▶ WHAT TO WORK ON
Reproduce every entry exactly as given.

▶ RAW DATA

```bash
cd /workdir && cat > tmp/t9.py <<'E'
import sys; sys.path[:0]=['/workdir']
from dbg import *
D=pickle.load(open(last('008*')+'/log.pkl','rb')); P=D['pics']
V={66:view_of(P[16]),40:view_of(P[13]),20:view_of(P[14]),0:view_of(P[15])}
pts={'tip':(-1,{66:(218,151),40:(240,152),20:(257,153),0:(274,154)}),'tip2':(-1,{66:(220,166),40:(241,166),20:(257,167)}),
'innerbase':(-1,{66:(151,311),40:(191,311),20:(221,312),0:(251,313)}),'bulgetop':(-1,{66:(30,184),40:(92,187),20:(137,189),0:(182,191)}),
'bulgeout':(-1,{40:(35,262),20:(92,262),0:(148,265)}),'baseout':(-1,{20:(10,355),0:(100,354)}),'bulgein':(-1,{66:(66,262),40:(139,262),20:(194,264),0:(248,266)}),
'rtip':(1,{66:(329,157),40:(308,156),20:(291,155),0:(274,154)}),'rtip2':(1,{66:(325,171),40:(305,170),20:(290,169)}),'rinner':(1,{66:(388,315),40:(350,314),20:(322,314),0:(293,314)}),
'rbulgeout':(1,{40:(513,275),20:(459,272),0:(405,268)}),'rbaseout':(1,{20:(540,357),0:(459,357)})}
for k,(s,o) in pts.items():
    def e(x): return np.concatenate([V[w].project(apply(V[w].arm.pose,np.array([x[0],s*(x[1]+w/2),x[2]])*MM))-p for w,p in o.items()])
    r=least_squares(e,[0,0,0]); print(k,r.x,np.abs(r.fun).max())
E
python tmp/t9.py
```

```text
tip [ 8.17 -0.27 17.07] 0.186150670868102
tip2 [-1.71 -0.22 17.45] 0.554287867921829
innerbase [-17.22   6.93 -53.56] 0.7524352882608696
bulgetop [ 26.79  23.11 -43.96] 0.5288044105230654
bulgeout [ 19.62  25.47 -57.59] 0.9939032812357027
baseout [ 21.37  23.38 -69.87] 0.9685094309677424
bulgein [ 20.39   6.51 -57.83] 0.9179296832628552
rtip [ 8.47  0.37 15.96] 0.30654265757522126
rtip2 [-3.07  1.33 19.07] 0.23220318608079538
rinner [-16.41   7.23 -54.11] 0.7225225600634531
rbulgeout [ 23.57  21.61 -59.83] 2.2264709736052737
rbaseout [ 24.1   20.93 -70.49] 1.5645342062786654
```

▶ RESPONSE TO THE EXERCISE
```bash
cd /workdir && cat > tmp/t9.py <<'E'
import sys; sys.path[:0]=['/workdir']
from dbg import *
D=pickle.load(open(last('008*')+'/log.pkl','rb')); P=D['pics']
V={66:view_of(P[16]),40:view_of(P[13]),20:view_of(P[14]),0:view_of(P[15])}
pts={'tip':(-1,{66:(218,151),40:(240,152),20:(257,153),0:(274,154)}),'tip2':(-1,{66:(220,166),40:(241,166),20:(257,167)}),
'innerbase':(-1,{66:(151,311),40:(191,311),20:(221,312),0:(251,313)}),'bulgetop':(-1,{66:(30,184),40:(92,187),20:(137,189),0:(182,191)}),
'bulgeout':(-1,{40:(35,262),20:(92,262),0:(148,265)}),'baseout':(-1,{20:(10,355),0:(100,354)}),'bulgein':(-1,{66:(66,262),40:(139,262),20:(194,264),0:(248,266)}),
'rtip':(1,{66:(329,157),40:(308,156),20:(291,155),0:(274,154)}),'rtip2':(1,{66:(325,171),40:(305,170),20:(290,169)}),'rinner':(1,{66:(388,315),40:(350,314),20:(322,314),0:(293,314)}),
'rbulgeout':(1,{40:(513,275),20:(459,272),0:(405,268)}),'rbaseout':(1,{20:(540,357),0:(459,357)})}
for k,(s,o) in pts.items():
    def e(x): return np.concatenate([V[w].project(apply(V[w].arm.pose,np.array([x[0],s*(x[1]+w/2),x[2]])*MM))-p for w,p in o.items()])
    r=least_squares(e,[0,0,0]); print(k,r.x,np.abs(r.fun).max())
E
python tmp/t9.py
```

```text
tip [ 8.17 -0.27 17.07] 0.186150670868102
tip2 [-1.71 -0.22 17.45] 0.554287867921829
innerbase [-17.22   6.93 -53.56] 0.7524352882608696
bulgetop [ 26.79  23.11 -43.96] 0.5288044105230654
bulgeout [ 19.62  25.47 -57.59] 0.9939032812357027
baseout [ 21.37  23.38 -69.87] 0.9685094309677424
bulgein [ 20.39   6.51 -57.83] 0.9179296832628552
rtip [ 8.47  0.37 15.96] 0.30654265757522126
rtip2 [-3.07  1.33 19.07] 0.23220318608079538
rinner [-16.41   7.23 -54.11] 0.7225225600634531
rbulgeout [ 23.57  21.61 -59.83] 2.2264709736052737
rbaseout [ 24.1   20.93 -70.49] 1.5645342062786654
```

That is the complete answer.